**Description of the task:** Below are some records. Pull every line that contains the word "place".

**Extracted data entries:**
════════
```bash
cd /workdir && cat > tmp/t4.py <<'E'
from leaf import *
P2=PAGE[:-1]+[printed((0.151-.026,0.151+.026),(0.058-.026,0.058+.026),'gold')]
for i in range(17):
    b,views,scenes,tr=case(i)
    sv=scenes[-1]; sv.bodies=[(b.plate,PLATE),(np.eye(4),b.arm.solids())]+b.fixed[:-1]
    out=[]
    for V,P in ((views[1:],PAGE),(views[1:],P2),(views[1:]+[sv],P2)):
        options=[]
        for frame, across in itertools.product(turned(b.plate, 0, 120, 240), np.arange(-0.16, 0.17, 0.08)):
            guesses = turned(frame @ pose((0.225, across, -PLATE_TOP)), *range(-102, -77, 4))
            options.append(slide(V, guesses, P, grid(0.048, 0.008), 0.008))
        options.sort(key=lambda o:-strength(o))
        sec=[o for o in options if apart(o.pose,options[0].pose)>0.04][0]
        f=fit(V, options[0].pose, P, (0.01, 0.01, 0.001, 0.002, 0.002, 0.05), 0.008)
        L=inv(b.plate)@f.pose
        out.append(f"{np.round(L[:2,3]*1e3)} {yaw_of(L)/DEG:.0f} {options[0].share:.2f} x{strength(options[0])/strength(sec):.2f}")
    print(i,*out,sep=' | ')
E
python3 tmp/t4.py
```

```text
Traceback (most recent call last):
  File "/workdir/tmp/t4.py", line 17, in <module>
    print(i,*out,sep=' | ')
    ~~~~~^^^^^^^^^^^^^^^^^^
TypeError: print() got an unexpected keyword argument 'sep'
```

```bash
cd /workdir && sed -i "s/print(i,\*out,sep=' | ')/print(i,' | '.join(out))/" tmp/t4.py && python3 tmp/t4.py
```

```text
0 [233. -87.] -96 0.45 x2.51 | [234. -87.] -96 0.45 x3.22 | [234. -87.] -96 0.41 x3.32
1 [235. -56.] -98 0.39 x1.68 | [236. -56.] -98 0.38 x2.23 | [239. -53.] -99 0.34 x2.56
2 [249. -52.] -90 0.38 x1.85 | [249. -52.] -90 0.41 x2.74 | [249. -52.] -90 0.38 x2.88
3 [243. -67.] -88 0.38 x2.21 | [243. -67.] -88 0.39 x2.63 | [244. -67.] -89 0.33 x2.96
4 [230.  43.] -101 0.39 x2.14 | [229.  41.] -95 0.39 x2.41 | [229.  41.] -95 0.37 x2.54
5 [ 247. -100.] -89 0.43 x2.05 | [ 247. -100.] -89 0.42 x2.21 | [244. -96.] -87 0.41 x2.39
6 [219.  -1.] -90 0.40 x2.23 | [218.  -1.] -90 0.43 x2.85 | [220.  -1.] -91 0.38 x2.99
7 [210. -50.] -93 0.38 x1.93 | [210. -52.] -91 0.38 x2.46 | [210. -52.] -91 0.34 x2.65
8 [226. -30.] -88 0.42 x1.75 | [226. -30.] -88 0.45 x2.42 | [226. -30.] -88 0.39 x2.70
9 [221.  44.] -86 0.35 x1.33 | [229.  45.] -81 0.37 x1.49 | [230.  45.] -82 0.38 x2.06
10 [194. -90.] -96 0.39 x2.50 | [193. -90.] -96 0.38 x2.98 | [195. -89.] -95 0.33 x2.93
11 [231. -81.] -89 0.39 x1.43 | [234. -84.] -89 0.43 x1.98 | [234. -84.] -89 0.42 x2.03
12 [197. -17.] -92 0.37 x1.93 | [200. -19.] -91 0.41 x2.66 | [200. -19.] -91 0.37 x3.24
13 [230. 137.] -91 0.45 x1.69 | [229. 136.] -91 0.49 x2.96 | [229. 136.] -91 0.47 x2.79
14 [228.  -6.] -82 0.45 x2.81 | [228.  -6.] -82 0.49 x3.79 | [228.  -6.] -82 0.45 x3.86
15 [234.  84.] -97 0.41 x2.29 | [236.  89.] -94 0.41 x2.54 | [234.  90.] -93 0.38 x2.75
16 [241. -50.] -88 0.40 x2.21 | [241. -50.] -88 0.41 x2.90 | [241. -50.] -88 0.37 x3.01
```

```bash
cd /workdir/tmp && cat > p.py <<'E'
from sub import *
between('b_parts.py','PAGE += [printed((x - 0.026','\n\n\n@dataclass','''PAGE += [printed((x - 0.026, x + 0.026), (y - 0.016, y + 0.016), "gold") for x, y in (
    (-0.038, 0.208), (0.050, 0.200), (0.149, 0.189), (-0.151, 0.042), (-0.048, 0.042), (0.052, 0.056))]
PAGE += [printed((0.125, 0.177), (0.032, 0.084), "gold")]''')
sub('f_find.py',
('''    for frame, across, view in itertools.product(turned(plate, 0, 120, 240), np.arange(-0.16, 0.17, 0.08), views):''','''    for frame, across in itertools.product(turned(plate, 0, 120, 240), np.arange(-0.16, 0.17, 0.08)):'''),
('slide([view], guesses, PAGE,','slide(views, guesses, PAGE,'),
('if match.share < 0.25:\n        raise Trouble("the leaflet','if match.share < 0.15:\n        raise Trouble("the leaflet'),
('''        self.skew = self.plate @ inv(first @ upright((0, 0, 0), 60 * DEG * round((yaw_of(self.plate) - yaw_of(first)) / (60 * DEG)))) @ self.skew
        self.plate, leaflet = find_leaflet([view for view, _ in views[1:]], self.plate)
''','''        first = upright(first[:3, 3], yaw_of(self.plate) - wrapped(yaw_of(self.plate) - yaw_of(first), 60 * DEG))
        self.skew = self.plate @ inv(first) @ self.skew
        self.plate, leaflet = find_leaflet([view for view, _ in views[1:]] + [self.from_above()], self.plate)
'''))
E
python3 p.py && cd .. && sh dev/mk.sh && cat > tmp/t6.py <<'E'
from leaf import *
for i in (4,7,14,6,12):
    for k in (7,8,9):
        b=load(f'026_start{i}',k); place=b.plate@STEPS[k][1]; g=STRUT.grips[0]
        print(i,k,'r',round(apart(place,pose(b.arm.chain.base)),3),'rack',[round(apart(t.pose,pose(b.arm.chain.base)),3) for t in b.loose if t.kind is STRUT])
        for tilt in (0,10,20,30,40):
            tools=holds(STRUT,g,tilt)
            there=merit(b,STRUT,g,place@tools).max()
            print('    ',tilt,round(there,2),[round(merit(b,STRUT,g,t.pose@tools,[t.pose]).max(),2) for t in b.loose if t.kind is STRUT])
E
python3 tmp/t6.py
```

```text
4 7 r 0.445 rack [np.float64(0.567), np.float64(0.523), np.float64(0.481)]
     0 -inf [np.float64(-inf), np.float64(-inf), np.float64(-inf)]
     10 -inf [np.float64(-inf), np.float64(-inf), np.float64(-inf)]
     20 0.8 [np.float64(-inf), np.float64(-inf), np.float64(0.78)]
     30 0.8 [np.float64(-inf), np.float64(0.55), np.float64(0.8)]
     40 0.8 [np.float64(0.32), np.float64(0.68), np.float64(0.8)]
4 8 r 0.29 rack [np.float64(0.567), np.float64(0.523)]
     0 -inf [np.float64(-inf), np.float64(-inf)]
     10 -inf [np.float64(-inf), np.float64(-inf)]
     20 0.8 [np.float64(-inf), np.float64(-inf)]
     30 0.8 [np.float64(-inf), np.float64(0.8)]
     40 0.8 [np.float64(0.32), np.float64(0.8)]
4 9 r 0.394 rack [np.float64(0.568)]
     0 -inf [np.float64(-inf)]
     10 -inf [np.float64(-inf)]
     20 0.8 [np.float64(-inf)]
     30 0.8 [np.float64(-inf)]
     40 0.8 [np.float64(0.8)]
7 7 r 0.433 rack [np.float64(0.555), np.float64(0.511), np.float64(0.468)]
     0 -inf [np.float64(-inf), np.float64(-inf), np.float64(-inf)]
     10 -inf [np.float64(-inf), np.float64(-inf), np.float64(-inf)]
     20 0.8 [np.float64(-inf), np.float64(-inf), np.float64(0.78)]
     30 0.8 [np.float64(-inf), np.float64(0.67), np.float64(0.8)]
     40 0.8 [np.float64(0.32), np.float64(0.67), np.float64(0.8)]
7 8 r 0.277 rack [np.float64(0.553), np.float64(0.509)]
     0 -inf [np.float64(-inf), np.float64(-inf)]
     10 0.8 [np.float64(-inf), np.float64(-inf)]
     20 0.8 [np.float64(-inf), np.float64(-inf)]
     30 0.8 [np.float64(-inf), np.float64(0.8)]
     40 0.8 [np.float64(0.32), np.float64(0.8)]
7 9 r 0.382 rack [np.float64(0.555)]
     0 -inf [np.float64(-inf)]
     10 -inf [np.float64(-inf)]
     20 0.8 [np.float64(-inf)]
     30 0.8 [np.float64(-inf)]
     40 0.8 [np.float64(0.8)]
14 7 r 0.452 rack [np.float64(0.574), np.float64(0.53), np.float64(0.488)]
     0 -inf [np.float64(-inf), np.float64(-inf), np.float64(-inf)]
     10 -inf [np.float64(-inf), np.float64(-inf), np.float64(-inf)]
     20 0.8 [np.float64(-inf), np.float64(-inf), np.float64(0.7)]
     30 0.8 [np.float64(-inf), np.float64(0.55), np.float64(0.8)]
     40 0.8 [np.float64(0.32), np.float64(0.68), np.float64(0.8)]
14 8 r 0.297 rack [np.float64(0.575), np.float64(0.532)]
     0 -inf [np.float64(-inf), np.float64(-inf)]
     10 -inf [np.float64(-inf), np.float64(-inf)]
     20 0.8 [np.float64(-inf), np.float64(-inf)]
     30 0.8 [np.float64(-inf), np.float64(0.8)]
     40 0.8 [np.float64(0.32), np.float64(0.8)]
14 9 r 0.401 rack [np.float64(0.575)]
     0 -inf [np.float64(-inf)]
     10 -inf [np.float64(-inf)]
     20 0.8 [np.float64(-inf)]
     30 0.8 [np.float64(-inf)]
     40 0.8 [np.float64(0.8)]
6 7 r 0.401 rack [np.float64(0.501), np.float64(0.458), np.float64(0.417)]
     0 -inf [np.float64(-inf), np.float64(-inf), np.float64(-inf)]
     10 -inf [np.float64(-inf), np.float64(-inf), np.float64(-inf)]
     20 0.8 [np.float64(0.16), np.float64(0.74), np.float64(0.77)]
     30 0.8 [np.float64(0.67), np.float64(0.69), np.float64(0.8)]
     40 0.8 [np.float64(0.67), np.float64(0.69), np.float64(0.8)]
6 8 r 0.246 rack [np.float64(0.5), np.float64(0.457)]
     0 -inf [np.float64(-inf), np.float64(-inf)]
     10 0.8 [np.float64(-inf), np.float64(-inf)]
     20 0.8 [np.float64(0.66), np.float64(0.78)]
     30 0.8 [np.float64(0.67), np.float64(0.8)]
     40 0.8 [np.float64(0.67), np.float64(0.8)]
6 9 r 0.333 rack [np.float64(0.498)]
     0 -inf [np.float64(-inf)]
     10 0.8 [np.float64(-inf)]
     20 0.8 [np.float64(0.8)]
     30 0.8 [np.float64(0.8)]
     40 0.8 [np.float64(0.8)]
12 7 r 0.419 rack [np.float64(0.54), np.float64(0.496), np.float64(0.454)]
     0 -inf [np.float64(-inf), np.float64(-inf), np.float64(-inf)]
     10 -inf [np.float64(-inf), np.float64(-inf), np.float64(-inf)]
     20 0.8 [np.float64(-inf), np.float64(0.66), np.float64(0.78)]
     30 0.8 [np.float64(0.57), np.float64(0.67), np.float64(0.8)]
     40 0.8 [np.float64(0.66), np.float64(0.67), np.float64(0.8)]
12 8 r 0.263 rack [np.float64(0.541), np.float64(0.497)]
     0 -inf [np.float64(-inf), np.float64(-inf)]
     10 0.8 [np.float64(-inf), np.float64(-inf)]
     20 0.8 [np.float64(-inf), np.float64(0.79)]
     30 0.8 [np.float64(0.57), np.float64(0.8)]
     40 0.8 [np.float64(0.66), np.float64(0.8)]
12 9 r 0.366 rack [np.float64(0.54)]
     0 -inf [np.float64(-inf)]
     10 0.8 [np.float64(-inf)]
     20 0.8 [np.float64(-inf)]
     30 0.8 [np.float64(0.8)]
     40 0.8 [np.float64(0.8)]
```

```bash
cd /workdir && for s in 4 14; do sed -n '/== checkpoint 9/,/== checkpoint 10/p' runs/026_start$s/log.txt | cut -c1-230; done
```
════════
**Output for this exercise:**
        b=load(f'026_start{i}',k); place=b.plate@STEPS[k][1]; g=STRUT.grips[0]
        print(i,k,'r',round(apart(place,pose(b.arm.chain.base)),3),'rack',[round(apart(t.pose,pose(b.arm.chain.base)),3) for t in b.loose if t.kind is STRUT])
            there=merit(b,STRUT,g,place@tools).max()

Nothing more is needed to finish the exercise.